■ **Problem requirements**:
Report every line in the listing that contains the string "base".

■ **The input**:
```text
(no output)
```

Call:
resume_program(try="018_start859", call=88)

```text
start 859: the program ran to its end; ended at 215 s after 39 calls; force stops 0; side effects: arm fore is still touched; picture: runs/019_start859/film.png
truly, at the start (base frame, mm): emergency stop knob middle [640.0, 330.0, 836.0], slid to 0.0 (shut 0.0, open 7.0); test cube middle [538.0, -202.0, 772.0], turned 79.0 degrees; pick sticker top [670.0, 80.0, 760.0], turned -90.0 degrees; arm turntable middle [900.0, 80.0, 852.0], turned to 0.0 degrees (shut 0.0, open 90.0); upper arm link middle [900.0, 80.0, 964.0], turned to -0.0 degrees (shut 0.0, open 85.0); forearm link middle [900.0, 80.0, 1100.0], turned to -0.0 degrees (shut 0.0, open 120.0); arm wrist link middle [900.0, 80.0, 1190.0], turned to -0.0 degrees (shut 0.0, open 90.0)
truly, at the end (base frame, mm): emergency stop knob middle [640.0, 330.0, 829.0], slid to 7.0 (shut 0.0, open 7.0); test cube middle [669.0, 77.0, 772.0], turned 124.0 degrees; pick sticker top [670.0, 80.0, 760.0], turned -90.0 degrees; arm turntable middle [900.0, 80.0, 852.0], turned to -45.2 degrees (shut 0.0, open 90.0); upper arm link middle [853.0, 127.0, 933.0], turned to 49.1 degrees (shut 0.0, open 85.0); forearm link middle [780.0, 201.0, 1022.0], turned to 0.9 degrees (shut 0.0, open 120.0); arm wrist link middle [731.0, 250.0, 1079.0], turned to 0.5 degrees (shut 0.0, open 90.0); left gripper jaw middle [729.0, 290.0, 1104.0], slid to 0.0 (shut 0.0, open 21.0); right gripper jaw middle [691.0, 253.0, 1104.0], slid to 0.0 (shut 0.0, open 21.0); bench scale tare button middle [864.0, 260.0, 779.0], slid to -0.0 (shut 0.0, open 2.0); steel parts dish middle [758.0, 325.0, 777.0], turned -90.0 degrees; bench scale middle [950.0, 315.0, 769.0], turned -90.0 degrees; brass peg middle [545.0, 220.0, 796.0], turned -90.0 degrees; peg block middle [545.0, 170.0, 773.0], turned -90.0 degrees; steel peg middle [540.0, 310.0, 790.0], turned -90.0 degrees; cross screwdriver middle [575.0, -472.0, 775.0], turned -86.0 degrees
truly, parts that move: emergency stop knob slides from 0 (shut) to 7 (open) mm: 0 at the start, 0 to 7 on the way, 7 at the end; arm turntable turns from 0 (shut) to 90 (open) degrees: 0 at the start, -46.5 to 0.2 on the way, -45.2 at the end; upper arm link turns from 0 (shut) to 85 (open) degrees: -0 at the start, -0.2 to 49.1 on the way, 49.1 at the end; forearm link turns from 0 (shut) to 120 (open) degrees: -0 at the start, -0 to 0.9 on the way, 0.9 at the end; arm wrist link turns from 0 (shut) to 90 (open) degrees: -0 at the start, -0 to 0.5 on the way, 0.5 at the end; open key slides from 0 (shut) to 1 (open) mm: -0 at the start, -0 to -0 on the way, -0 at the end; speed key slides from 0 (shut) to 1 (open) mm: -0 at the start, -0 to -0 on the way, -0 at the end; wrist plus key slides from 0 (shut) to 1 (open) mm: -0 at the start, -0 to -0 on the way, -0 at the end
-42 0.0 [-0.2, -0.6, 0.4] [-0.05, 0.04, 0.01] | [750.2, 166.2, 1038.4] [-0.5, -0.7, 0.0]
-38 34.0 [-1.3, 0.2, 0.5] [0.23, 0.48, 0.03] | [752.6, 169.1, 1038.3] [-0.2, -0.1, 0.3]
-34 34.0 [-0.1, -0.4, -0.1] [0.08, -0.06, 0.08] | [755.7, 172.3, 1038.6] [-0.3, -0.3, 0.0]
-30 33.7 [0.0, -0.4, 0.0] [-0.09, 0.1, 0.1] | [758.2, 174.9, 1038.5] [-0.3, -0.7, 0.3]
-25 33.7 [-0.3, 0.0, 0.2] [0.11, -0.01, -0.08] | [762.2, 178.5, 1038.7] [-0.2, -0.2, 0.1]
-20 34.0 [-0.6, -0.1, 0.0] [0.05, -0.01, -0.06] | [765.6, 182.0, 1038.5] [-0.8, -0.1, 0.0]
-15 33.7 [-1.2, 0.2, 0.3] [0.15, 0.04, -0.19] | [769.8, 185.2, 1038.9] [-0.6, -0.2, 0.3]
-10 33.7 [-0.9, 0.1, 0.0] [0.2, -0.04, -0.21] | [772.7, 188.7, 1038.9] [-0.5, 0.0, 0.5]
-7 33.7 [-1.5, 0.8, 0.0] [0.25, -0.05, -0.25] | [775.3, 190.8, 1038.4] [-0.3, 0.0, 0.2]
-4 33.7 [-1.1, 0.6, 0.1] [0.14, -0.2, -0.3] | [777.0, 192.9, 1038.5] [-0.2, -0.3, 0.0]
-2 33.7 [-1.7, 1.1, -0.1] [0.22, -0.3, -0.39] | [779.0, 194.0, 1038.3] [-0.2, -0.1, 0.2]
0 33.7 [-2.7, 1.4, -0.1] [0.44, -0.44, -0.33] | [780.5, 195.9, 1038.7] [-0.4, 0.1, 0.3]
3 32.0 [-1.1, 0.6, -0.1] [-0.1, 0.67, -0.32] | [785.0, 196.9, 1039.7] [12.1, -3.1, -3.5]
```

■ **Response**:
truly, at the start (base frame, mm): emergency stop knob middle [640.0, 330.0, 836.0], slid to 0.0 (shut 0.0, open 7.0); test cube middle [538.0, -202.0, 772.0], turned 79.0 degrees; pick sticker top [670.0, 80.0, 760.0], turned -90.0 degrees; arm turntable middle [900.0, 80.0, 852.0], turned to 0.0 degrees (shut 0.0, open 90.0); upper arm link middle [900.0, 80.0, 964.0], turned to -0.0 degrees (shut 0.0, open 85.0); forearm link middle [900.0, 80.0, 1100.0], turned to -0.0 degrees (shut 0.0, open 120.0); arm wrist link middle [900.0, 80.0, 1190.0], turned to -0.0 degrees (shut 0.0, open 90.0)
truly, at the end (base frame, mm): emergency stop knob middle [640.0, 330.0, 829.0], slid to 7.0 (shut 0.0, open 7.0); test cube middle [669.0, 77.0, 772.0], turned 124.0 degrees; pick sticker top [670.0, 80.0, 760.0], turned -90.0 degrees; arm turntable middle [900.0, 80.0, 852.0], turned to -45.2 degrees (shut 0.0, open 90.0); upper arm link middle [853.0, 127.0, 933.0], turned to 49.1 degrees (shut 0.0, open 85.0); forearm link middle [780.0, 201.0, 1022.0], turned to 0.9 degrees (shut 0.0, open 120.0); arm wrist link middle [731.0, 250.0, 1079.0], turned to 0.5 degrees (shut 0.0, open 90.0); left gripper jaw middle [729.0, 290.0, 1104.0], slid to 0.0 (shut 0.0, open 21.0); right gripper jaw middle [691.0, 253.0, 1104.0], slid to 0.0 (shut 0.0, open 21.0); bench scale tare button middle [864.0, 260.0, 779.0], slid to -0.0 (shut 0.0, open 2.0); steel parts dish middle [758.0, 325.0, 777.0], turned -90.0 degrees; bench scale middle [950.0, 315.0, 769.0], turned -90.0 degrees; brass peg middle [545.0, 220.0, 796.0], turned -90.0 degrees; peg block middle [545.0, 170.0, 773.0], turned -90.0 degrees; steel peg middle [540.0, 310.0, 790.0], turned -90.0 degrees; cross screwdriver middle [575.0, -472.0, 775.0], turned -86.0 degrees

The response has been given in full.